In this case we can see that population gets sick and recovers in a natural way. Without the vaccination up to 98% of the population gets sick, but recovers afterwards, but then the circle happens once again. And not surprisingly this cycles influence a lot the amount of people dying.
Case 2.
Vaccination-rate < 10.
In this case the amount of immune people reaches up to 82% and the amount of people leaving in the area is quite stable. The amount of infected people doesn't reach even more then 12%.
Case 3.
Vaccination-rate = 50.
In this case we can see that the amount of immune people is way bigger then infected individuals (as monitors show - 0.57 infected and 98.86 immune).
Conclusion
It is clear from the results that the vaccination rate influences a lot the amount of immune people and the amount of sick/dying people.

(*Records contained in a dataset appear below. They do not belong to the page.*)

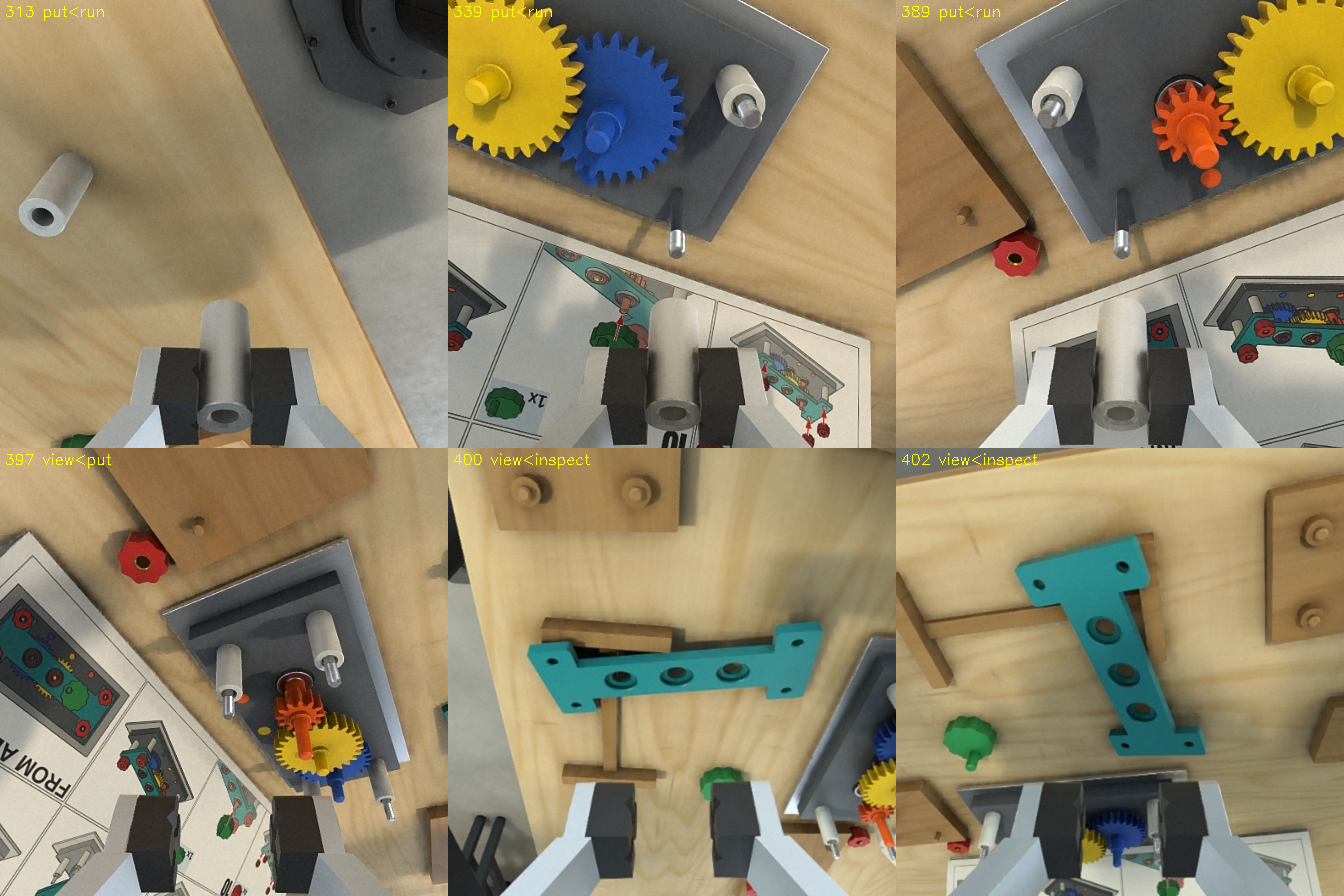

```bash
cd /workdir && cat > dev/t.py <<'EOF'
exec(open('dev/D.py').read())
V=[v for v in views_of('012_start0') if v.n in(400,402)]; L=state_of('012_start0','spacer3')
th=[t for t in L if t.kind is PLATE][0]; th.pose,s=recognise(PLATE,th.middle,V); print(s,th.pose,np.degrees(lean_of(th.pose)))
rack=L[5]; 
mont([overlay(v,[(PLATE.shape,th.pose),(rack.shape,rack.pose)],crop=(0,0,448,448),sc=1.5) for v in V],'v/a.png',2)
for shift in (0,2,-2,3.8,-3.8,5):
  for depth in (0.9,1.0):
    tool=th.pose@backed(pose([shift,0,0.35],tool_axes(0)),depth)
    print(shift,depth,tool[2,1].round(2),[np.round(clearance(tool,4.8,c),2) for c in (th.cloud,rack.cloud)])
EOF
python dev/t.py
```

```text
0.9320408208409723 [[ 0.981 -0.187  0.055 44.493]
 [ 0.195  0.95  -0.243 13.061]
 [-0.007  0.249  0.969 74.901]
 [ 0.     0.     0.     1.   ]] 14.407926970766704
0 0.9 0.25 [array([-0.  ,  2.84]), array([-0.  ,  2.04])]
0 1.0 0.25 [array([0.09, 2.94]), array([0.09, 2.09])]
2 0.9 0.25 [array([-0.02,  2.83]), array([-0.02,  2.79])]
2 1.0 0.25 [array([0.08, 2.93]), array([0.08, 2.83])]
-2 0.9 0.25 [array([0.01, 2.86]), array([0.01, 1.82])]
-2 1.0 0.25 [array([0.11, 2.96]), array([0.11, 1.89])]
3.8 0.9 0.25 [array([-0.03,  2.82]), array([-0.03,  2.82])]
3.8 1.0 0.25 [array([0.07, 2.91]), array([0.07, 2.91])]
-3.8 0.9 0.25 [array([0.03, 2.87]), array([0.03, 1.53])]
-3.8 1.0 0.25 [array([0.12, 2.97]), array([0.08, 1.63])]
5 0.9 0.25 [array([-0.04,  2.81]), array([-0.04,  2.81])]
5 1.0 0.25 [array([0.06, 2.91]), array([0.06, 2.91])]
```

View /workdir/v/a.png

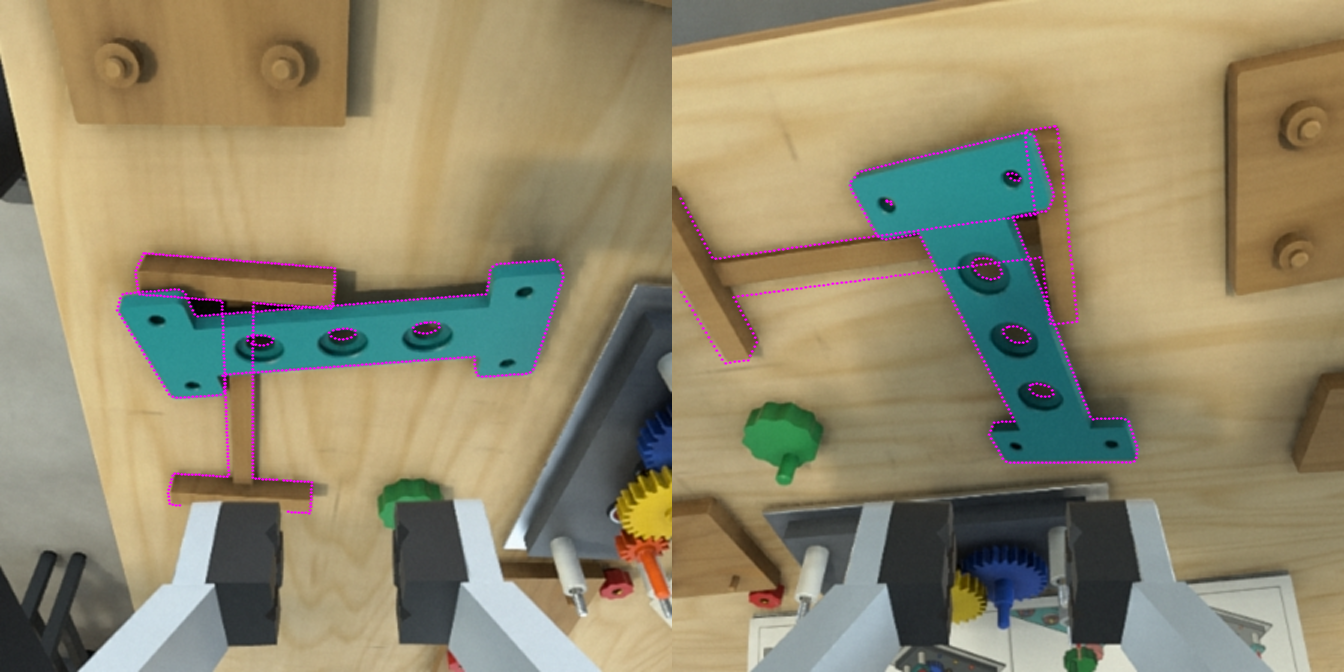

So it is concluded that more people care about the vaccination - more immune people are there in society - less people spread the virus and therefore less people die. For me, the vaccination rate was the most important parameter in this simulation, but changing the other parameters at the same time may give different results. The simulation has already a lot of parameters defined, but of course there is a space for improvements, for example - not always the symptoms are obvious at the very beginning, the extension to this simulation could be spreading disease without people even knowing it and capturing the amount of people dying when it is already too late to do something.